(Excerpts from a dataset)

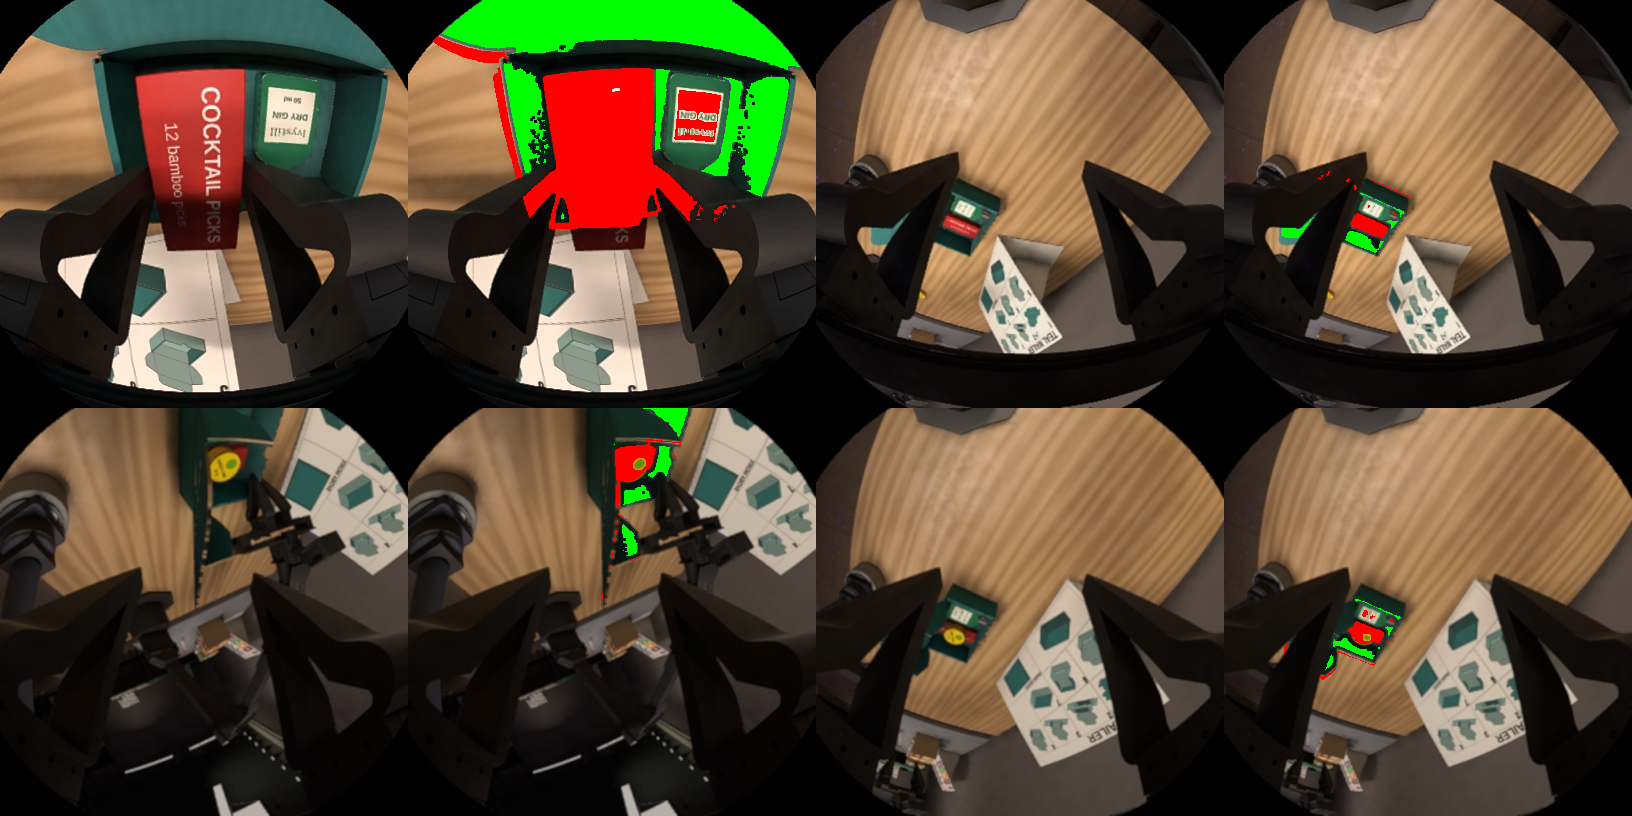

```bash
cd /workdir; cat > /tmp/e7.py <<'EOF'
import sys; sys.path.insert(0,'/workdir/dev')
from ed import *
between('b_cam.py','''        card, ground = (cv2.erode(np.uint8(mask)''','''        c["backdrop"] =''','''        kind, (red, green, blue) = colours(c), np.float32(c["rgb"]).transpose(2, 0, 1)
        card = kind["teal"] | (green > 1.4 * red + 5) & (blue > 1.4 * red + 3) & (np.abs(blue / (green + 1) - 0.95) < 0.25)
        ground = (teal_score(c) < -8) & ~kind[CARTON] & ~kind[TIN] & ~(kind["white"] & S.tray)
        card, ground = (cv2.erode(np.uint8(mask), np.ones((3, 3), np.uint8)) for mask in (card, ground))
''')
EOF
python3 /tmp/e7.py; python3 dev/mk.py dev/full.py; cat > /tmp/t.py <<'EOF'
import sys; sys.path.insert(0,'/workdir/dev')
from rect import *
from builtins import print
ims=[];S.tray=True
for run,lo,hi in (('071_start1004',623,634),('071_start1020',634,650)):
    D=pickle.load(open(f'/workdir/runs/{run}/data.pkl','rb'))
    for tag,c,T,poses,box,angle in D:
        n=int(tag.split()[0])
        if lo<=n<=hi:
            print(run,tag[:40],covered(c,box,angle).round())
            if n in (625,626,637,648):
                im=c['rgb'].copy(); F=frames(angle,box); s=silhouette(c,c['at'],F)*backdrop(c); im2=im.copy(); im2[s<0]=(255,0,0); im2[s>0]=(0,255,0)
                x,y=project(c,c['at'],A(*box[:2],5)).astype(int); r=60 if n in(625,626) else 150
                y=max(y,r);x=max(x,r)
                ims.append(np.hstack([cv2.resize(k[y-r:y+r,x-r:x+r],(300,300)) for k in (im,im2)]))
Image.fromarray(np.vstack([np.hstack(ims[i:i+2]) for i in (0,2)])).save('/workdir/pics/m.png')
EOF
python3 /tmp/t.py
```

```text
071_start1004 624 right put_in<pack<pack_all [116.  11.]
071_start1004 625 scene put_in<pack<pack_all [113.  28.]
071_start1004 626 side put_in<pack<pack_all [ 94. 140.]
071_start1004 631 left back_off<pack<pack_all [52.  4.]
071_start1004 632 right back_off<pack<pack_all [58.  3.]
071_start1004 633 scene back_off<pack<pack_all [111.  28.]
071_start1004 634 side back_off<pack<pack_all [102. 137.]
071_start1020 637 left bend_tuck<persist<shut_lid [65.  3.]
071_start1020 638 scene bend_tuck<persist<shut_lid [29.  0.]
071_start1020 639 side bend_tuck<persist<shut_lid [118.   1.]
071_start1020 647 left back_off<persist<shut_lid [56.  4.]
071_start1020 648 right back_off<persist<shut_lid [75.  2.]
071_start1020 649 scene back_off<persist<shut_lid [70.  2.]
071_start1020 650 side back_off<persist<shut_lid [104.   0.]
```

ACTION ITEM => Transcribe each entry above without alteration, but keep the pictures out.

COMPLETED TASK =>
```bash
cd /workdir; cat > /tmp/e7.py <<'EOF'
import sys; sys.path.insert(0,'/workdir/dev')
from ed import *
between('b_cam.py','''        card, ground = (cv2.erode(np.uint8(mask)''','''        c["backdrop"] =''','''        kind, (red, green, blue) = colours(c), np.float32(c["rgb"]).transpose(2, 0, 1)
        card = kind["teal"] | (green > 1.4 * red + 5) & (blue > 1.4 * red + 3) & (np.abs(blue / (green + 1) - 0.95) < 0.25)
        ground = (teal_score(c) < -8) & ~kind[CARTON] & ~kind[TIN] & ~(kind["white"] & S.tray)
        card, ground = (cv2.erode(np.uint8(mask), np.ones((3, 3), np.uint8)) for mask in (card, ground))
''')
EOF
python3 /tmp/e7.py; python3 dev/mk.py dev/full.py; cat > /tmp/t.py <<'EOF'
import sys; sys.path.insert(0,'/workdir/dev')
from rect import *
from builtins import print
ims=[];S.tray=True
for run,lo,hi in (('071_start1004',623,634),('071_start1020',634,650)):
    D=pickle.load(open(f'/workdir/runs/{run}/data.pkl','rb'))
    for tag,c,T,poses,box,angle in D:
        n=int(tag.split()[0])
        if lo<=n<=hi:
            print(run,tag[:40],covered(c,box,angle).round())
            if n in (625,626,637,648):
                im=c['rgb'].copy(); F=frames(angle,box); s=silhouette(c,c['at'],F)*backdrop(c); im2=im.copy(); im2[s<0]=(255,0,0); im2[s>0]=(0,255,0)
                x,y=project(c,c['at'],A(*box[:2],5)).astype(int); r=60 if n in(625,626) else 150
                y=max(y,r);x=max(x,r)
                ims.append(np.hstack([cv2.resize(k[y-r:y+r,x-r:x+r],(300,300)) for k in (im,im2)]))
Image.fromarray(np.vstack([np.hstack(ims[i:i+2]) for i in (0,2)])).save('/workdir/pics/m.png')
EOF
python3 /tmp/t.py
```

```text
071_start1004 624 right put_in<pack<pack_all [116.  11.]
071_start1004 625 scene put_in<pack<pack_all [113.  28.]
071_start1004 626 side put_in<pack<pack_all [ 94. 140.]
071_start1004 631 left back_off<pack<pack_all [52.  4.]
071_start1004 632 right back_off<pack<pack_all [58.  3.]
071_start1004 633 scene back_off<pack<pack_all [111.  28.]
071_start1004 634 side back_off<pack<pack_all [102. 137.]
071_start1020 637 left bend_tuck<persist<shut_lid [65.  3.]
071_start1020 638 scene bend_tuck<persist<shut_lid [29.  0.]
071_start1020 639 side bend_tuck<persist<shut_lid [118.   1.]
071_start1020 647 left back_off<persist<shut_lid [56.  4.]
071_start1020 648 right back_off<persist<shut_lid [75.  2.]
071_start1020 649 scene back_off<persist<shut_lid [70.  2.]
071_start1020 650 side back_off<persist<shut_lid [104.   0.]
```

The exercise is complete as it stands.